To execute effectively, IT partnered with the business product team to develop a methodology around ineligible tracking system capabilities and subsequent integration with a late payment of debt capability. The business team, Sheridan said, worked very efficiently with the entire IT team to avoid stop-gap solutions amidst a flurry of deadlines, focusing instead on long-term, holistic delivery.

“It was almost like watching—I hate to use the term ‘magic’—but the magic of accountability, ownership, and skin in the game,” Sheridan said. “Everybody could see that the development team, my management team, the business management team, and subject-matter experts, were all committed to this approach [and] to this outcome. And any issue that came up was resolved because of that.”

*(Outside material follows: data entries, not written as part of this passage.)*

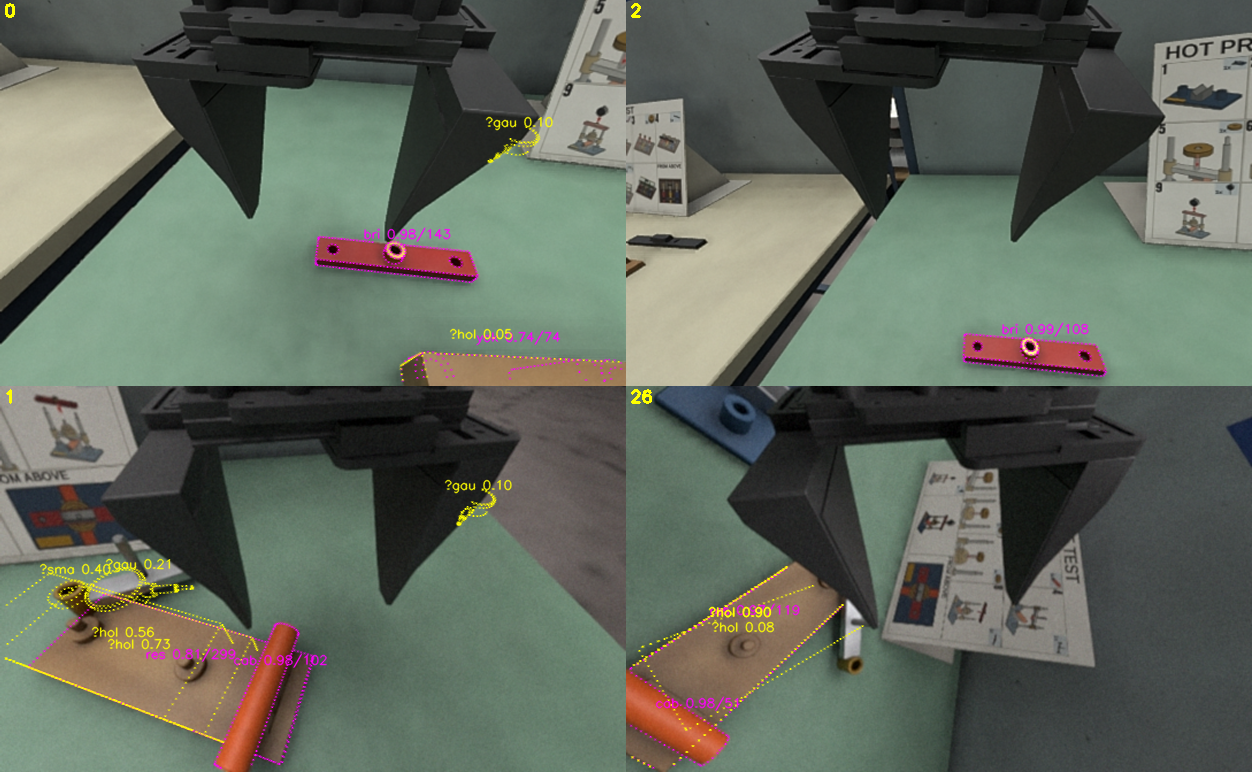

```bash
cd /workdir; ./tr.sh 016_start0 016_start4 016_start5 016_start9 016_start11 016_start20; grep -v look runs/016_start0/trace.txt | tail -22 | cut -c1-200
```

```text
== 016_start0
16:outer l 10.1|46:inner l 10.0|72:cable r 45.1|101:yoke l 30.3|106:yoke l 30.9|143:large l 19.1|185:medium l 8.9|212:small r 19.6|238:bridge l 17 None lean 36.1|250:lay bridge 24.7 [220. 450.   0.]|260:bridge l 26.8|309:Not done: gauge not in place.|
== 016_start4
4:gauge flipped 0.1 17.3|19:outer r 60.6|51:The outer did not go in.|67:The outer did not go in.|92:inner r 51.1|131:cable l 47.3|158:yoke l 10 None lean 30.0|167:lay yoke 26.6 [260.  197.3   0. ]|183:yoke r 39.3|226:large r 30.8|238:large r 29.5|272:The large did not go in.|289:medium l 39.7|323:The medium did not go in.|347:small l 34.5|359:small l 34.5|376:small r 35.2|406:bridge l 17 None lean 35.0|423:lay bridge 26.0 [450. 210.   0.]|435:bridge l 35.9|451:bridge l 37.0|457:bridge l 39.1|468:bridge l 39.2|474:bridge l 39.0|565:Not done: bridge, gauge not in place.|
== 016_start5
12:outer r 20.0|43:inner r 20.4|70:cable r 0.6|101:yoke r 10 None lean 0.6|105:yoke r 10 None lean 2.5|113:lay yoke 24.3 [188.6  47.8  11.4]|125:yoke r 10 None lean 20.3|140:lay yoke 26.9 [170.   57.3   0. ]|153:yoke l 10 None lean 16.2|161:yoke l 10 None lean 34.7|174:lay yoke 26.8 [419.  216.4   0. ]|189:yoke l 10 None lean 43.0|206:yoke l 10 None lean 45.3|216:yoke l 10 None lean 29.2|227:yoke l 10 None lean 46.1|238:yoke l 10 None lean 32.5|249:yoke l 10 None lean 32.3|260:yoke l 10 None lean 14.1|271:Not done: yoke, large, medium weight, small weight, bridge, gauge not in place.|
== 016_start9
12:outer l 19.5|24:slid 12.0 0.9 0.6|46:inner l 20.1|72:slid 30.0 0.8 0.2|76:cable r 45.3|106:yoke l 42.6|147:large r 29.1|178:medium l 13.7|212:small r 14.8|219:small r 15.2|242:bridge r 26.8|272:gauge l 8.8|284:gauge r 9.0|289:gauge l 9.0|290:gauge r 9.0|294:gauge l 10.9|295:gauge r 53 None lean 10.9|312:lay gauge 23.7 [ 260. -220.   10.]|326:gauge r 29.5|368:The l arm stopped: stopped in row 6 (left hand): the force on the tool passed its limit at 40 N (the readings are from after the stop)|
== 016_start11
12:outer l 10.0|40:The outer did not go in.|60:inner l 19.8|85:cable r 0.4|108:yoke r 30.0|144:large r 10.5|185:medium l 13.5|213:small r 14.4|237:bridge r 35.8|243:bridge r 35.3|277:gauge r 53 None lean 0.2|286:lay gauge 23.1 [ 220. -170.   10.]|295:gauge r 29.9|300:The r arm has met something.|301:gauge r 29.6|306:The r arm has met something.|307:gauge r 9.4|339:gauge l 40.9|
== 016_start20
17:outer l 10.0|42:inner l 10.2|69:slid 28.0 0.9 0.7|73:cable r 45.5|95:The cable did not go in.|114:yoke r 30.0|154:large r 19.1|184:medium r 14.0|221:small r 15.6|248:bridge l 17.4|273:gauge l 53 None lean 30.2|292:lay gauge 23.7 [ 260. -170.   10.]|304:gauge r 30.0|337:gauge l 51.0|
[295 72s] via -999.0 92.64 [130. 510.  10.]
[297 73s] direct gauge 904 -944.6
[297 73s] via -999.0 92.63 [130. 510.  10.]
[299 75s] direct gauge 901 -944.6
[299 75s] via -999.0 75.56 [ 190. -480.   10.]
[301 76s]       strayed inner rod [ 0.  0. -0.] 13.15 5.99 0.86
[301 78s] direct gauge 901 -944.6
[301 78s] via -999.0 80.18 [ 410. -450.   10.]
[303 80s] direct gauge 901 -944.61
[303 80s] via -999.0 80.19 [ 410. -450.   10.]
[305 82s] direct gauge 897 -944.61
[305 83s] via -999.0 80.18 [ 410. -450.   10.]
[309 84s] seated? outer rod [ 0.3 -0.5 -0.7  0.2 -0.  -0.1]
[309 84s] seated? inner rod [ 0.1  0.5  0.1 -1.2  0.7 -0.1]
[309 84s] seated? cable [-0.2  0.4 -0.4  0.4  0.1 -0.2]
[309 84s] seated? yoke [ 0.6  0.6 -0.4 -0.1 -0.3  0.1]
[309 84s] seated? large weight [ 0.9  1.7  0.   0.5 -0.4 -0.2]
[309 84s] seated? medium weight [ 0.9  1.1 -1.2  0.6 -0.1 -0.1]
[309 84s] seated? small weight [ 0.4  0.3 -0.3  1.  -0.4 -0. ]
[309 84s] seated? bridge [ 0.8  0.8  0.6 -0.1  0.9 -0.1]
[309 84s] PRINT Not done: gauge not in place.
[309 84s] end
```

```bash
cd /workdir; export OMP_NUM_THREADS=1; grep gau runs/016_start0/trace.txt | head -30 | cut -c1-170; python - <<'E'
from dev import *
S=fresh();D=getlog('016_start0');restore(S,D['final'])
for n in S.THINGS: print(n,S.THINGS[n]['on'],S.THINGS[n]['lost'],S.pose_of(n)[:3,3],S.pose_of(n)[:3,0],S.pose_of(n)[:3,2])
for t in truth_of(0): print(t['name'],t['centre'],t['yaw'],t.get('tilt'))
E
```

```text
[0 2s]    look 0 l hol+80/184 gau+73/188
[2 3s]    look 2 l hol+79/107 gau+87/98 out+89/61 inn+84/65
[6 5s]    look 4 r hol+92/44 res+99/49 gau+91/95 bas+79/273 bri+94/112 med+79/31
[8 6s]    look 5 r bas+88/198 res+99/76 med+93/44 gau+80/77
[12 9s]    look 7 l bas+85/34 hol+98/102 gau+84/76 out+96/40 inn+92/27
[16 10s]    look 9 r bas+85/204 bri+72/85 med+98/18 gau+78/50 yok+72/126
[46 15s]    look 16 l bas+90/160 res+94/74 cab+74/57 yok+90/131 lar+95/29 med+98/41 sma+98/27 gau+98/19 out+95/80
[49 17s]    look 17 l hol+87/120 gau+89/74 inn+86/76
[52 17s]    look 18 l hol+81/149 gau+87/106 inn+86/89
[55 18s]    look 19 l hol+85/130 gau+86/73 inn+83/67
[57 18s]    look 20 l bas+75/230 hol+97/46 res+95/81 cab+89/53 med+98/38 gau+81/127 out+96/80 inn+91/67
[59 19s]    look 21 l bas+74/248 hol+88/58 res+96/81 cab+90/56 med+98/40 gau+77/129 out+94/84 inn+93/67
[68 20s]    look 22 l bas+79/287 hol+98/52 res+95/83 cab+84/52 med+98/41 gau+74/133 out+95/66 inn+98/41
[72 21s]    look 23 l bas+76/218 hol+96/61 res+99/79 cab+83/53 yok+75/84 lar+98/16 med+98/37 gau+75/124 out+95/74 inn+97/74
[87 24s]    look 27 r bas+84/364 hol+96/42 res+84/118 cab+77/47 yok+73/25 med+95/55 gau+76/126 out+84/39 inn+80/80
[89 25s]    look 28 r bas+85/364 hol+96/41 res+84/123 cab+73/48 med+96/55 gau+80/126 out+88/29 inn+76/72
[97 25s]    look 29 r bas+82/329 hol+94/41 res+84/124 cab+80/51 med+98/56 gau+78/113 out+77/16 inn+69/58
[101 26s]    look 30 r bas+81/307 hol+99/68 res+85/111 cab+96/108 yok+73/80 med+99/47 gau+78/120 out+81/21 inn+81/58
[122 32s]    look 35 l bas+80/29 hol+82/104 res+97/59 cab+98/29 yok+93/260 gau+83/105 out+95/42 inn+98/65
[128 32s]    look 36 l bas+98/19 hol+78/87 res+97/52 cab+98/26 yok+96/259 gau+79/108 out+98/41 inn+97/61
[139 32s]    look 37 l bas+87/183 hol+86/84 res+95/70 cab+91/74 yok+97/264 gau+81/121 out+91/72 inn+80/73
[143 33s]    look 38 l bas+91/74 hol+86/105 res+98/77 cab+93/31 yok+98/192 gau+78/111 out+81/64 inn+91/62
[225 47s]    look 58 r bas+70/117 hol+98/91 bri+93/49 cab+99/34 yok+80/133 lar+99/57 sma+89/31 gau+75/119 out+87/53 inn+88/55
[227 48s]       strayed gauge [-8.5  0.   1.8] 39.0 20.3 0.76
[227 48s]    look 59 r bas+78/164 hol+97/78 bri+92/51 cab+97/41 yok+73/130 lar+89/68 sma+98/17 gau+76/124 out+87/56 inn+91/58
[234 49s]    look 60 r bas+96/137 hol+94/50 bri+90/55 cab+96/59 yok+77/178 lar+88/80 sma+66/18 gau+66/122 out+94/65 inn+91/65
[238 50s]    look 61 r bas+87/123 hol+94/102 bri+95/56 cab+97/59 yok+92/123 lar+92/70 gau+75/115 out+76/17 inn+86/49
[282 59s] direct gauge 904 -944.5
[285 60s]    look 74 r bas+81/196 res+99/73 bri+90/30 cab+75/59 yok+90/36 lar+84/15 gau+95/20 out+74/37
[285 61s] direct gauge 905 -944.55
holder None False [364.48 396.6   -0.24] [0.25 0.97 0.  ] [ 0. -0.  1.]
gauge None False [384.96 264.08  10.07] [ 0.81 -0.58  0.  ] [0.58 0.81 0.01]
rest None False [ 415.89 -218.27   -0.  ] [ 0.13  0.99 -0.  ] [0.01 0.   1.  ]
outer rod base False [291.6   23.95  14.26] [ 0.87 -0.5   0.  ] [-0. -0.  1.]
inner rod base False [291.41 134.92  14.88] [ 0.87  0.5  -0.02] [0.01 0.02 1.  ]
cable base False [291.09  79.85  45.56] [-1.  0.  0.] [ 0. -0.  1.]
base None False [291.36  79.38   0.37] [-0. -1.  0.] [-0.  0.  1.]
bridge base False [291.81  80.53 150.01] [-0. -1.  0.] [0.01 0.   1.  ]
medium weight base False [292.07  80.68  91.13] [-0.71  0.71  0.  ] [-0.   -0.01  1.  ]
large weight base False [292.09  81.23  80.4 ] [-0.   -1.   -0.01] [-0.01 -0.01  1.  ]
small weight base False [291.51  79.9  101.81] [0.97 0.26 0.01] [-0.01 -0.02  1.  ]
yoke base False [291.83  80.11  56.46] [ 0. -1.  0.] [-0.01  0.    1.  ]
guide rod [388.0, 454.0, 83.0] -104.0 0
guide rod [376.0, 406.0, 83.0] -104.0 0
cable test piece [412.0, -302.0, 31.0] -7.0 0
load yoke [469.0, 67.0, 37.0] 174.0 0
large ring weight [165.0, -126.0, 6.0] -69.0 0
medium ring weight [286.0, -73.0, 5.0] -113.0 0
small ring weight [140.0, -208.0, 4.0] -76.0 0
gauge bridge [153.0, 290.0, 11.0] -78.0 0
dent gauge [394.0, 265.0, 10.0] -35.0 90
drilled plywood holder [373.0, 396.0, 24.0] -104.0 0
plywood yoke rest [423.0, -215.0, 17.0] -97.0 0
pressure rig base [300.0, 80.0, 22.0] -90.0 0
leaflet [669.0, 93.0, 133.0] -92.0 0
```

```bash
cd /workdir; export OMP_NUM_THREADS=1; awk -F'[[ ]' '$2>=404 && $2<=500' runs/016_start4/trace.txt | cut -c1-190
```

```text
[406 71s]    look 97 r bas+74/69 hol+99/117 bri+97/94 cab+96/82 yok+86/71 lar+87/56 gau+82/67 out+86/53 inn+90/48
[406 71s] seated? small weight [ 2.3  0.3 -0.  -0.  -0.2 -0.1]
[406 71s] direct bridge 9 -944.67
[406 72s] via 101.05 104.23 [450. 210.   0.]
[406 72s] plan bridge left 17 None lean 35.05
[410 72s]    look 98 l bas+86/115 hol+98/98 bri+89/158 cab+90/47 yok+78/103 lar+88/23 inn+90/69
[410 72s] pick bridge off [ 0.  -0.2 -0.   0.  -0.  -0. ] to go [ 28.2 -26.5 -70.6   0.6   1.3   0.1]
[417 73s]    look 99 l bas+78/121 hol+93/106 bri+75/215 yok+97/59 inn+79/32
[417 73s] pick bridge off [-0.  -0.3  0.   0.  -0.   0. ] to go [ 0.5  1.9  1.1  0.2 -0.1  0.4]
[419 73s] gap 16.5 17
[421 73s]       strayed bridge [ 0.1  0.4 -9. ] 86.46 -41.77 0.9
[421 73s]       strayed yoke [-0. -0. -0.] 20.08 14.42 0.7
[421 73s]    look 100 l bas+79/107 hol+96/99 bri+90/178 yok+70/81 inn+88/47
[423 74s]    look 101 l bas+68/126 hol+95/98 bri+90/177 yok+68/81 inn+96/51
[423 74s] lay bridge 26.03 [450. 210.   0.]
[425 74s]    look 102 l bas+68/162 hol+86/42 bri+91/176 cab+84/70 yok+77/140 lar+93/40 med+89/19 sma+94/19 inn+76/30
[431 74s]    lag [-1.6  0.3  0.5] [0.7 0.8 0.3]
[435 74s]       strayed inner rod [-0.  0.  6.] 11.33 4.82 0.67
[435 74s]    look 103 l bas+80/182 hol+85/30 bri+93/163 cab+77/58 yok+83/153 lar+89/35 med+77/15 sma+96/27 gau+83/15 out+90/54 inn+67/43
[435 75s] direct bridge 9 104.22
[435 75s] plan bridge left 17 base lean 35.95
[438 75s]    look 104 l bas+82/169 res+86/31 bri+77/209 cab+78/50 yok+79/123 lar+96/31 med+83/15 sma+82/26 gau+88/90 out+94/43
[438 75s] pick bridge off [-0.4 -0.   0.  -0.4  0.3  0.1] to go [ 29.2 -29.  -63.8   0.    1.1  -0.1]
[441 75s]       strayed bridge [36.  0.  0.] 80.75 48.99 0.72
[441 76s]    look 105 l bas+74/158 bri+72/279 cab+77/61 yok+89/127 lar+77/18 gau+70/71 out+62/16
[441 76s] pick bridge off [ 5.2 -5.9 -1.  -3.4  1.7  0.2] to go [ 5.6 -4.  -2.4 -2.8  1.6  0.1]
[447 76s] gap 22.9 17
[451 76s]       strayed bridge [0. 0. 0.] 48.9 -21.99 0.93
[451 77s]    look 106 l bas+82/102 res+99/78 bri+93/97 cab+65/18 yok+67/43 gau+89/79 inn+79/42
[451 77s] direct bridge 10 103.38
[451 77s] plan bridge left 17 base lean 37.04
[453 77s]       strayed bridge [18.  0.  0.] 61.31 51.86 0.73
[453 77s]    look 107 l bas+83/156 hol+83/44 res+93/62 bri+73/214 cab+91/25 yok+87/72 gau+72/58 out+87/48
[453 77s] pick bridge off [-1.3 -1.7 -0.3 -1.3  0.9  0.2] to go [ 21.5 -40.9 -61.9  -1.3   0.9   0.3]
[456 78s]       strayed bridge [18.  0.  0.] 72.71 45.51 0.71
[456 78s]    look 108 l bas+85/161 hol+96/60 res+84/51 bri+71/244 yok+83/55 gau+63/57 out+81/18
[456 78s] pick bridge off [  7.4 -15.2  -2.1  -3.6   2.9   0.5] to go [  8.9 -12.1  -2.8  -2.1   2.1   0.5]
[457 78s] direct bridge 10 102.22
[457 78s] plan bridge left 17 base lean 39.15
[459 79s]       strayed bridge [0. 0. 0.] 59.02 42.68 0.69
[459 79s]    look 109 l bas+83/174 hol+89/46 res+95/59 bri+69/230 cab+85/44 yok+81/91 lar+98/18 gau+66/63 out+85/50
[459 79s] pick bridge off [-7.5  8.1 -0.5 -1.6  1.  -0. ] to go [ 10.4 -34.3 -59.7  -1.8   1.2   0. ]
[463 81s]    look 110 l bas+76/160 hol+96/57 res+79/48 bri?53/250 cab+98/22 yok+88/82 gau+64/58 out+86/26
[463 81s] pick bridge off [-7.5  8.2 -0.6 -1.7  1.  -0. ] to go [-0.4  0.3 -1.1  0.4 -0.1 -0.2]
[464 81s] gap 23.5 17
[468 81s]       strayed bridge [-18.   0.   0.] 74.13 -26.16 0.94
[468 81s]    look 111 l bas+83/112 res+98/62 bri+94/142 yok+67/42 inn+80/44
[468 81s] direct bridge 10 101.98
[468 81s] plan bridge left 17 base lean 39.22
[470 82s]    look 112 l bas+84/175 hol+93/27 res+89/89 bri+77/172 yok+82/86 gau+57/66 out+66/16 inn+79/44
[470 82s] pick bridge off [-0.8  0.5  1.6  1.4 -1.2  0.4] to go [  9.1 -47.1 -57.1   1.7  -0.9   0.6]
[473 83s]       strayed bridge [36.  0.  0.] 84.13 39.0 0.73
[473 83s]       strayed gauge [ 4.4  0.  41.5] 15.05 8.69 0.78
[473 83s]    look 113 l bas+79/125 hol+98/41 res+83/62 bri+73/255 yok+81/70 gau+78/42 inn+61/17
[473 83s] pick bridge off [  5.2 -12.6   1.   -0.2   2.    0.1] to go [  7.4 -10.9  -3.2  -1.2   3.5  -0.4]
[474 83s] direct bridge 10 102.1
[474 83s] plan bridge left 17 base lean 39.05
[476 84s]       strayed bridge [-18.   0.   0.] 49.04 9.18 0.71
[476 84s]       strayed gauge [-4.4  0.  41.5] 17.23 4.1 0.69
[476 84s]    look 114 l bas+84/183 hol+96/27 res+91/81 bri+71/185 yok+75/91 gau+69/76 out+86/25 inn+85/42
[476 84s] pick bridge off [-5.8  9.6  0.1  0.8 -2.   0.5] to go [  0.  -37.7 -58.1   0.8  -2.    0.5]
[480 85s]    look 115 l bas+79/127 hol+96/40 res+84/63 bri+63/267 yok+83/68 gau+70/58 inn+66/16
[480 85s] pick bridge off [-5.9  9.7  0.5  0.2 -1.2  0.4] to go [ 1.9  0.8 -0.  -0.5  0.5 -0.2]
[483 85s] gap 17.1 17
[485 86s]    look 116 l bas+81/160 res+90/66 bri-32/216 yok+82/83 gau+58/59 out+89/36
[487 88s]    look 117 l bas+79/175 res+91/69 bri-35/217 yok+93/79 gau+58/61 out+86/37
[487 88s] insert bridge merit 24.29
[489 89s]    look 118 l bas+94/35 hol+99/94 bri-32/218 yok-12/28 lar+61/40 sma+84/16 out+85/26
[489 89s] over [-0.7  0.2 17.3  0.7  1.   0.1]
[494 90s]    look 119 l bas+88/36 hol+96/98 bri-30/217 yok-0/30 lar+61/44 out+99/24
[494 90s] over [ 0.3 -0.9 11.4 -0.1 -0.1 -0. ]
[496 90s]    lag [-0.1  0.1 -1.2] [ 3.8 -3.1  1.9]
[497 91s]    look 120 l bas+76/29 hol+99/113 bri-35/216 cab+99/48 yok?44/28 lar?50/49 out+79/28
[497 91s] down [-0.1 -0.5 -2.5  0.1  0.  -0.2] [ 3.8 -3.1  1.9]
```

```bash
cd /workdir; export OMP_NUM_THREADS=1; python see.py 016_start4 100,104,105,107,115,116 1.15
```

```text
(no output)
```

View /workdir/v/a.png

This accountability has been reinforced through the agency’s adherence to an agile methodology.

“The impetus was that we were spending six months planning a six-month job,” he explained. “That’s a waste.”

He stressed the emphasis his team has placed on communicating changes to project sponsors, while also maintaining the balancing act between providing transparency and avoiding getting dragged into a mire of needless communication at the expense of execution.

During these transformational moves, every expenditure is necessarily scrutinized. Sheridan must encapsulate the direct business value of the dozens of projects that come across his desk, while making effective governance and smooth implementation his top priorities. The emphasis is to communicate in terms of business outcomes and turn technical jargon and security speak into opportunities.

In short, Sheridan needs to constantly reinforce what makes sense from a business standpoint in terms everyone can appreciate.

“What I think our biggest lesson has been is that you cannot communicate enough,” he said.